Disclaimer: To many damn characters to explain. HELLFIRE!!!

Anywho.......................................



*Jerk-o the Hampster and The Almighty Head are in a huddle whispering.*

Author- Whats goin on?

Jerk-o- Im sick of this! This world must be MINE!!!! ALL MINE!!!!!

Almighty Head- Ahem......

Author- And what EXACTLY r u gonna do????

Jerk-o- Rule the world with hampsters with really sharp toothpicks!!!!

Almighty Head- And heads will rule the universe!!!

Author- *sighs* God save the queen....

Jerk-o- ARE U MOCKING US????

Author- *sweatdrop*

Almighty Head- cuz we r the best fighters in the known universe!!!

Author- really now......

Almighty Head- Lets go Jerk-o!!!

Jerk-o and Almighty Head- *Dancing to what looks like the fusion dance* FUUUUSION!!!!!!!
*Turn into this fluffy hampster with an SSJ Trunks action figures head.* BWAHAHA!!! NOW WE ARE INVINCEBLE!!!!!!

Author- *double sweatdrop* oh geez..............




Anyway.........................


LETS GET ON WIT THE COTTON CANDY!!!!!!!!!!!



One day Trunks was sitting on the couch listining to Mozarts greatest hits.

A cute little kid came up to him and said "hey mister have u hugged a moose today??

No I haven't but I need 2!! Trunks said as he began to cry but chibi chibi comforted

Serena came walking up with quite a cheerful smile. "Trunks......

I bought COOKIES!! They're from Buu."

Lita came up hanging no latching onto Jack's arm just saying to herself "I am hanging on

every word you say."

but everybody knows people can't hang on words.

Vegeta came up to them with his usual evil smirk asking son if he god.

no, Alanis Morisette played god.
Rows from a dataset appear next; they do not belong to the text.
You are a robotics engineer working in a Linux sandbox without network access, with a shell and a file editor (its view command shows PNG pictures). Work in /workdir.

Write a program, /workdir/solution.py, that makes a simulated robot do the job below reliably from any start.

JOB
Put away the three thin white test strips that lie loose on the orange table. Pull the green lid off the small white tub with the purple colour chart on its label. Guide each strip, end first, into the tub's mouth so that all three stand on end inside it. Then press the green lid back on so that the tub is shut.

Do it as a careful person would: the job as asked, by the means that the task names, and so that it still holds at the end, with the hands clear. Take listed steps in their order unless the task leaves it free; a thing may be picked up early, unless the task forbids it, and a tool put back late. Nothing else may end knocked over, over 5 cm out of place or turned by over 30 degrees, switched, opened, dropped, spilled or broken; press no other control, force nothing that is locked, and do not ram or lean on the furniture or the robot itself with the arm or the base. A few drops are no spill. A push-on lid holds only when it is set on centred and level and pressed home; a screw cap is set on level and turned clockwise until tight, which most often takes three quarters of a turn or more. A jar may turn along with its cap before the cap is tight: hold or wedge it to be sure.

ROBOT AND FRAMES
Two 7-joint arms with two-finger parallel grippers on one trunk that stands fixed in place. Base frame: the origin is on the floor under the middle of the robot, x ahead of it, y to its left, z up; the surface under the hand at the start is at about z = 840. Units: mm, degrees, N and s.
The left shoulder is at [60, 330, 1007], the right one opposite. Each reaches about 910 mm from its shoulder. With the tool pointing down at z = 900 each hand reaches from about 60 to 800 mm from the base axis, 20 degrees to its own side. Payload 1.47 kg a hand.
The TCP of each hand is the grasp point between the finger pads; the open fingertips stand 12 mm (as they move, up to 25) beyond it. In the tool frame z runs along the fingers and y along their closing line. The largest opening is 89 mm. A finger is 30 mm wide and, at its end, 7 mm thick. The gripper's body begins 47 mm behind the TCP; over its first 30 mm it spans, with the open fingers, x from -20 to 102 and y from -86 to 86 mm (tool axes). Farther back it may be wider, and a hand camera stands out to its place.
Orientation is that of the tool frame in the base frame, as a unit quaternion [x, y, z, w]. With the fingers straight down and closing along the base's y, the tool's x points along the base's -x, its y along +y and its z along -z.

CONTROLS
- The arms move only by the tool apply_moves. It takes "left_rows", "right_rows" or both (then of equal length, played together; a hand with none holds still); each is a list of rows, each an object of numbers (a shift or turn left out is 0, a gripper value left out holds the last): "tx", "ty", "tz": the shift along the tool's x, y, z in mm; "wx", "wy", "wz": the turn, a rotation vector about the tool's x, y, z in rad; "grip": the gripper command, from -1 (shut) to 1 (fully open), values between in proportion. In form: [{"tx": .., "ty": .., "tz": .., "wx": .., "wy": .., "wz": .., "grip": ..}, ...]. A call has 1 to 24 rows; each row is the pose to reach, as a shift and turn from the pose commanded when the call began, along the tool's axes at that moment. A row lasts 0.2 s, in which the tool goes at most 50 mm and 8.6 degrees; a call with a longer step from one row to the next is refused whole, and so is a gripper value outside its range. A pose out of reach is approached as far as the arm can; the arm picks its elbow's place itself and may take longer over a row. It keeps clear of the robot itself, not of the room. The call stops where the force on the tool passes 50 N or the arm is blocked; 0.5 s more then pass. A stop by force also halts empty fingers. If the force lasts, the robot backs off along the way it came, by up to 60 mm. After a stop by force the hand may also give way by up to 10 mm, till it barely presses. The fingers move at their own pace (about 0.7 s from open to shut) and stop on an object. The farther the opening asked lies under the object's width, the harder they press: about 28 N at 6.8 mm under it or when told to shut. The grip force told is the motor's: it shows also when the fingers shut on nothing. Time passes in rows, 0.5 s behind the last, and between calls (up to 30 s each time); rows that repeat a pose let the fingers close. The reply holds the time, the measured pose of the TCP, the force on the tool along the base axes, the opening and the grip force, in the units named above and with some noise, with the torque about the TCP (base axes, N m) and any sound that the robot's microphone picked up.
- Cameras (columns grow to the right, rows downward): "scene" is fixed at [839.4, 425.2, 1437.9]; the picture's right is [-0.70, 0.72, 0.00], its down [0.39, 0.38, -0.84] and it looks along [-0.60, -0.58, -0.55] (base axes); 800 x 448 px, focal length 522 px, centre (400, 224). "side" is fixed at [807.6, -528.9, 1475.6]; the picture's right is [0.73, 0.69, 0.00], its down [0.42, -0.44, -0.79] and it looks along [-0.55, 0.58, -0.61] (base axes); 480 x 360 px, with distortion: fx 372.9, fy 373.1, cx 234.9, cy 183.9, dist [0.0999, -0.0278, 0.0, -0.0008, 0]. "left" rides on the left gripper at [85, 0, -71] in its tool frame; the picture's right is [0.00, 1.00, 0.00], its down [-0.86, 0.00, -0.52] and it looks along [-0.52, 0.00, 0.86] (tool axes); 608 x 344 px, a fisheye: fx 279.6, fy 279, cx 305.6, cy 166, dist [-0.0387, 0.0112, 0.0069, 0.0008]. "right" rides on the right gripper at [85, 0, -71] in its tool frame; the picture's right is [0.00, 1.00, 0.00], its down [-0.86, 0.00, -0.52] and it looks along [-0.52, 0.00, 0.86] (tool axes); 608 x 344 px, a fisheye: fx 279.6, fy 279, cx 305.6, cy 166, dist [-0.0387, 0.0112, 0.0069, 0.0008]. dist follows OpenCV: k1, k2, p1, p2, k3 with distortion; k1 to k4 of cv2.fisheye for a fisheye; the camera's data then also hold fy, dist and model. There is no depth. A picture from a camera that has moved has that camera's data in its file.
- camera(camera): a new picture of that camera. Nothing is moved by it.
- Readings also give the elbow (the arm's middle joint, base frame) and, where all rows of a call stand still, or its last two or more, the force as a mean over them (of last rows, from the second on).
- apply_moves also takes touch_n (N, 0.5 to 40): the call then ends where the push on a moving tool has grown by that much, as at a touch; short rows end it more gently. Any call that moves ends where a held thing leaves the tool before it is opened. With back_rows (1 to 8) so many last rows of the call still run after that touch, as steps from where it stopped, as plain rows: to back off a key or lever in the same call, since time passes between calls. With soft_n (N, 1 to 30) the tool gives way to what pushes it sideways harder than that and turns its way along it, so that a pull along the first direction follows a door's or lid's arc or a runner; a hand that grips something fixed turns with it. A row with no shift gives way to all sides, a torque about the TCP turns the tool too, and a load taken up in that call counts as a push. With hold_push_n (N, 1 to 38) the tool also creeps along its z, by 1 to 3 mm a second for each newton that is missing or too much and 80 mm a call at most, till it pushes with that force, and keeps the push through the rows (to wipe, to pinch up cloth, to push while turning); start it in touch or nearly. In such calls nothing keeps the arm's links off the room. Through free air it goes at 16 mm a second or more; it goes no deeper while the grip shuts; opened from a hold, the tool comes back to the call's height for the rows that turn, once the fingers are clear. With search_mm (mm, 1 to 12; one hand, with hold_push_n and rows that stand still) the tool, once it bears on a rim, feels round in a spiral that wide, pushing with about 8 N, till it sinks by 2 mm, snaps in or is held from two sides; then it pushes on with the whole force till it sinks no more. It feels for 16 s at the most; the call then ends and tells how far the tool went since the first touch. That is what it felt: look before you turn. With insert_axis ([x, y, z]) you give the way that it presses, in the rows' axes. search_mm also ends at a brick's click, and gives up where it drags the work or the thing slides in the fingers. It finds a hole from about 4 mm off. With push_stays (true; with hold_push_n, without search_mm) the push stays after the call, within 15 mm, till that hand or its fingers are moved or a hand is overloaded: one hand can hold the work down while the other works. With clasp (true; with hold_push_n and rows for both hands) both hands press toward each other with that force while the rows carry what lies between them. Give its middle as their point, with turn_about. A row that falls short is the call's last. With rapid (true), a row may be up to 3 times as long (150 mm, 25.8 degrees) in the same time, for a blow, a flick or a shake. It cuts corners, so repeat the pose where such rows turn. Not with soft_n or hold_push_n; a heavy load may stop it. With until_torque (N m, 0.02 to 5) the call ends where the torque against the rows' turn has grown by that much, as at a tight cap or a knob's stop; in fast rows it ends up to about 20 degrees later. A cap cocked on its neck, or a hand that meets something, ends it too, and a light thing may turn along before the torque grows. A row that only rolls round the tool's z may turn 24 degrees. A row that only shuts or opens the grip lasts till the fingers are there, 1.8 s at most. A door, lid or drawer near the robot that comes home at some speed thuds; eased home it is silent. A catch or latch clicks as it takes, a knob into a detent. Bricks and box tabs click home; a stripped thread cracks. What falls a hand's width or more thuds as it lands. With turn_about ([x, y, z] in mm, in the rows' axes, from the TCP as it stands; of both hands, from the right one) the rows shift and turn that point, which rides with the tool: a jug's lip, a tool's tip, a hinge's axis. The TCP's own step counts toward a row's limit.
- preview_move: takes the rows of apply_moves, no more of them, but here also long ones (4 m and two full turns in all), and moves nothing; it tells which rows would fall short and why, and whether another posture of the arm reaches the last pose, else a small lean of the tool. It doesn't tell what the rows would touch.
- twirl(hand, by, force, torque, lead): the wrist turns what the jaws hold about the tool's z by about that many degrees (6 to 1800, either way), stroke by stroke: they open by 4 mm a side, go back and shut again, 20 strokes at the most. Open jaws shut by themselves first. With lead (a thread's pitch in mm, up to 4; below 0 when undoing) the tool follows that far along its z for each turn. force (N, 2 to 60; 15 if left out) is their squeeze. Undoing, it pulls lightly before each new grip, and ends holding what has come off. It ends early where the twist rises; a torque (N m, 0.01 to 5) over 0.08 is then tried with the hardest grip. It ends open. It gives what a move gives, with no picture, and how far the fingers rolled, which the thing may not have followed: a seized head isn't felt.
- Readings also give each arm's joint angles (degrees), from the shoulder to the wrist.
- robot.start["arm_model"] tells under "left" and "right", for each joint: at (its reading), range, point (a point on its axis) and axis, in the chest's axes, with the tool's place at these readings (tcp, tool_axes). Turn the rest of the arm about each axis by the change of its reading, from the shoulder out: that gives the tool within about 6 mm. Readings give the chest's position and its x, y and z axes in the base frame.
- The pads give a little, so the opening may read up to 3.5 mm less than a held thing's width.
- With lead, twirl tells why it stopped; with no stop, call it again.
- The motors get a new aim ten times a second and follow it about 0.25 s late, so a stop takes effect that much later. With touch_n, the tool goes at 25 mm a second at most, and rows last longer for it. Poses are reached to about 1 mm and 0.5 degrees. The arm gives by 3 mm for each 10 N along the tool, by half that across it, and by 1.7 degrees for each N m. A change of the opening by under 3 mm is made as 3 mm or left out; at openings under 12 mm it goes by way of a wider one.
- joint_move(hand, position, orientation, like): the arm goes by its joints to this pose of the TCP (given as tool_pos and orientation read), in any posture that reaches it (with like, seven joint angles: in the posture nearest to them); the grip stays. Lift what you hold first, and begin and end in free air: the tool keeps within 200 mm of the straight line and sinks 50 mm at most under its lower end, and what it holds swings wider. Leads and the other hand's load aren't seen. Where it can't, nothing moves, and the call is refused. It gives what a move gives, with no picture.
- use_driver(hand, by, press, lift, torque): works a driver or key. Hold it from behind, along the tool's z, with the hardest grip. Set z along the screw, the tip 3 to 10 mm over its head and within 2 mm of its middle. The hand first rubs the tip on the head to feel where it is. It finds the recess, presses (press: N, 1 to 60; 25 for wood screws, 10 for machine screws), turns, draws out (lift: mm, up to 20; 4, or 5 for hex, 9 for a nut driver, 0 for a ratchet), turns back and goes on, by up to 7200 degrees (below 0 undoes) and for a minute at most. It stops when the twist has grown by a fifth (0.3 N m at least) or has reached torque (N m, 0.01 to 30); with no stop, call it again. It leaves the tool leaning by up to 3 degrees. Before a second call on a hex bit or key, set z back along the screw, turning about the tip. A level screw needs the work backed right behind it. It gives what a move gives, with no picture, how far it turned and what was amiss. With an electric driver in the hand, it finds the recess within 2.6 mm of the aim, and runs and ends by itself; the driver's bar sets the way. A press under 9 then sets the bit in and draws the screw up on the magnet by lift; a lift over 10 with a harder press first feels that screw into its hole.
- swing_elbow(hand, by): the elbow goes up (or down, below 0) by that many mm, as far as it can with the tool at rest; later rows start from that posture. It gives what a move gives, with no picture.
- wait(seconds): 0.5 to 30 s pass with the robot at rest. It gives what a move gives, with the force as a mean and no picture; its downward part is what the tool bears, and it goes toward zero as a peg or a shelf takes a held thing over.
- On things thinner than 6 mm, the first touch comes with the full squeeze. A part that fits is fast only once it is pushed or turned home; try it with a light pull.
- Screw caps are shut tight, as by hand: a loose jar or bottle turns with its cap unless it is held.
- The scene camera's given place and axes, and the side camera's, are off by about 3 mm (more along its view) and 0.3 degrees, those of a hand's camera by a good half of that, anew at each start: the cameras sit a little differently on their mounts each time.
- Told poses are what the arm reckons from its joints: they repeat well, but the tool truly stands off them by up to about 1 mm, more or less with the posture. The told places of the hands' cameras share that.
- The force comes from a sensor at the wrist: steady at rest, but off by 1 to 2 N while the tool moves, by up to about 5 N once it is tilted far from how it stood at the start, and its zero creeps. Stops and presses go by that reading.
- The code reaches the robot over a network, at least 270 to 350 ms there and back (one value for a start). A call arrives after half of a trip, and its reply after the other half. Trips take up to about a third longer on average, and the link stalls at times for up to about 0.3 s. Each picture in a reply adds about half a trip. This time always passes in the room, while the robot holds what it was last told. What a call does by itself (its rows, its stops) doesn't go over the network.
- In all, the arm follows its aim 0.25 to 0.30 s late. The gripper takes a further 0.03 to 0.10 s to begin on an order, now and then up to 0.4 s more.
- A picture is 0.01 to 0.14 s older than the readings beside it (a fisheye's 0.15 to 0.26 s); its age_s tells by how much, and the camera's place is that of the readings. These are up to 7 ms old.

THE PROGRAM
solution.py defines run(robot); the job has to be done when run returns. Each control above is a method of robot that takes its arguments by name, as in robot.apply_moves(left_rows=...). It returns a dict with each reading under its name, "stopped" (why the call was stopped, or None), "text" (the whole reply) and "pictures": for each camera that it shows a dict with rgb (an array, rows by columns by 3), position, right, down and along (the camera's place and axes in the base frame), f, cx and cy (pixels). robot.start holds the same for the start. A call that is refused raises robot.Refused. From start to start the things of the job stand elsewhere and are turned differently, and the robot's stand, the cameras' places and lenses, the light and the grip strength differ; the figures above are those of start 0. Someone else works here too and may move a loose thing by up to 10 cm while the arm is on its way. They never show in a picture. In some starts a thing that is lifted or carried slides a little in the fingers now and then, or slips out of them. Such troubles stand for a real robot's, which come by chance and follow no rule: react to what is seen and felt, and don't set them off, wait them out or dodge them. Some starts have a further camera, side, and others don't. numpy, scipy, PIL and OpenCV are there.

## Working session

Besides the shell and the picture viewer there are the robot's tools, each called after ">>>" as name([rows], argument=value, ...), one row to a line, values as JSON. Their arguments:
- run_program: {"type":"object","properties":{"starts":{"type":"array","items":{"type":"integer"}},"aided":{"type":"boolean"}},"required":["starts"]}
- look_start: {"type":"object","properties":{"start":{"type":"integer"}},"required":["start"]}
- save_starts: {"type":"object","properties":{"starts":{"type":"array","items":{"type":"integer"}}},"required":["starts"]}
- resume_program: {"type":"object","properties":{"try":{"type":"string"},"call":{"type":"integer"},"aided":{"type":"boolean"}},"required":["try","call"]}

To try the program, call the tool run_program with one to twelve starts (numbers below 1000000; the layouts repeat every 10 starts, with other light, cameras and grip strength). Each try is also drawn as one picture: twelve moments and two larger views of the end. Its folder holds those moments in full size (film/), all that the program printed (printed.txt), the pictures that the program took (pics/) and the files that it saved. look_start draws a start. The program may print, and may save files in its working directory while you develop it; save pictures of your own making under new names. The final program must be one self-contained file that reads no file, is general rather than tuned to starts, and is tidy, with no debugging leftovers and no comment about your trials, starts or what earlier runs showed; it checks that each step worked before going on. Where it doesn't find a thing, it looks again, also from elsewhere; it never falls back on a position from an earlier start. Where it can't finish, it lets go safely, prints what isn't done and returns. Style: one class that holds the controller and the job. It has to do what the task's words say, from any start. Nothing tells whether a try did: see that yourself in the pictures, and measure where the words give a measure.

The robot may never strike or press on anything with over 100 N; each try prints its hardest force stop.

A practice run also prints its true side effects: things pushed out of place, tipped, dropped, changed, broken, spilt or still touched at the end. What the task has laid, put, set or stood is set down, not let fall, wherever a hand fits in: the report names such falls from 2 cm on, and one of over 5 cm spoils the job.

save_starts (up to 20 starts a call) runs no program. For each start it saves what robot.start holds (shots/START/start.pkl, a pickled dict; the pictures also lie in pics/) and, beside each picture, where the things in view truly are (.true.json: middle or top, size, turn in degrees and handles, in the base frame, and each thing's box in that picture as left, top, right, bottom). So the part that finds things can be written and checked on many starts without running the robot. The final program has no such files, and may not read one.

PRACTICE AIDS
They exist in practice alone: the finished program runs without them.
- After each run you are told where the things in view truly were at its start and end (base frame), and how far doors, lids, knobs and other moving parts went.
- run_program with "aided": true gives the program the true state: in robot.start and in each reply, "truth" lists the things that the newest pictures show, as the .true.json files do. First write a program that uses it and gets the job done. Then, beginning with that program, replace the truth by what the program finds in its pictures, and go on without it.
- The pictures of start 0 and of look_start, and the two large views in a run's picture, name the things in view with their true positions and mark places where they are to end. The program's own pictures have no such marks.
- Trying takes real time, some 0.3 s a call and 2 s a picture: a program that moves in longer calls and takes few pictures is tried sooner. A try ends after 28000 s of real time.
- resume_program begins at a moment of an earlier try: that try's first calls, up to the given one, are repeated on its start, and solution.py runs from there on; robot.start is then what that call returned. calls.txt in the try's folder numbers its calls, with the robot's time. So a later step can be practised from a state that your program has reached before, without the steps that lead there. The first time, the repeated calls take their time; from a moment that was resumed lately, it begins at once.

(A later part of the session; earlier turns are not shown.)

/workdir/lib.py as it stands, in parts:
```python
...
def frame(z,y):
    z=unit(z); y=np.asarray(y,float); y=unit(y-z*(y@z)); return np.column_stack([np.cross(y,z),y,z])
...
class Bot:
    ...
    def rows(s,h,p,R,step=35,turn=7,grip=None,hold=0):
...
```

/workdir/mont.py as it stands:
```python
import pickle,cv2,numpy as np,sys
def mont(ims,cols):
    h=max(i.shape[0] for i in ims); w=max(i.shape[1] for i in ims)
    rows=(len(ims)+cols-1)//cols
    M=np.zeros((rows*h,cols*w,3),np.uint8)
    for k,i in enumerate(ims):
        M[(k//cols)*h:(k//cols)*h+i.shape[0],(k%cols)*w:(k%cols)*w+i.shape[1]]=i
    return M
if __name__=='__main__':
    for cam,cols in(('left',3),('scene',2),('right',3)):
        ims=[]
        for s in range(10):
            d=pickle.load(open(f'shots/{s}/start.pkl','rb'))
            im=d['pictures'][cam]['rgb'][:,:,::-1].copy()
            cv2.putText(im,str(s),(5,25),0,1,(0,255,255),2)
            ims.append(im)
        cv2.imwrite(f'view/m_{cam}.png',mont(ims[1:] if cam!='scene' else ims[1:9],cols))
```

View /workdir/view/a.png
Anywho, Mr. Satan came up and

Swing dance with the beach boys who wanna take you to Bermuda, Bahama, come on

Alice! said the 3 o'clock fairys who were STILL laughing at her (geez!)

but she was now eating a French delecasie with the Mad Hatter fried peeps...

out of his gun but Alice dodged all of them cuz shes cool...

Then Serena began to sing Don't soak up the sun. Curious George then jumped on top of Vegeta

but..................

Vegeta was like "Get off me you damn dirty ape! Wait, i am an ape" Vegeta thought

"Wow where is that woman when you need her" with a devil look in his eyes "hey Bulma,

the bedroom door is open............" But Bulma was like "I wanna eat BAD HAM!!"

"We could always do both." Vegeta suggested......" "Ok" said Bulma then Vegeta

carried her to the room but then

Bra came in with Goten and said "sorry occupied" and slammed the door....

Vegeta than said "Ok then lets go to the kitchen" but then

they headed into the training room where Vegeta was about to rip off

the BAD HAM off the tray cuz its so bad it stuck to the bottom.... "OH GOD VEGETA!" Bulma

yelled

while he was sucking the BAD HAM and cookie dough

down his throat. but Bulma yelled again as she tried to get him to cough

but instead he kissed her lips passionately

awwwwwww................

how amazingly cute!!!!! Lita exclaimed as she busted the door

Annie came in and was like wheres Mr. Wonderboy oh hes wit Rini right now,

OHHH! WHERES THE TEA!!!!! Rini exclaimed as she ripped through the cabinets recking all

the China when Chi Chi began to chase everybody with the frying

"Pan where are you???" asked Trunks as he looked in the cookie jar.

Chi Chi came out with a big knife and began to kill everyone off by when Goku came in

and stopped her

OHHHHHH! BUGS!!!!!............................

by running to their room after a couple of hours Goku revived everyone wit the dragonballs.

Pan said well that waz fun wait till tomorrow.................


THE END...................................


4 NOW..................................... (BWAHAHA!)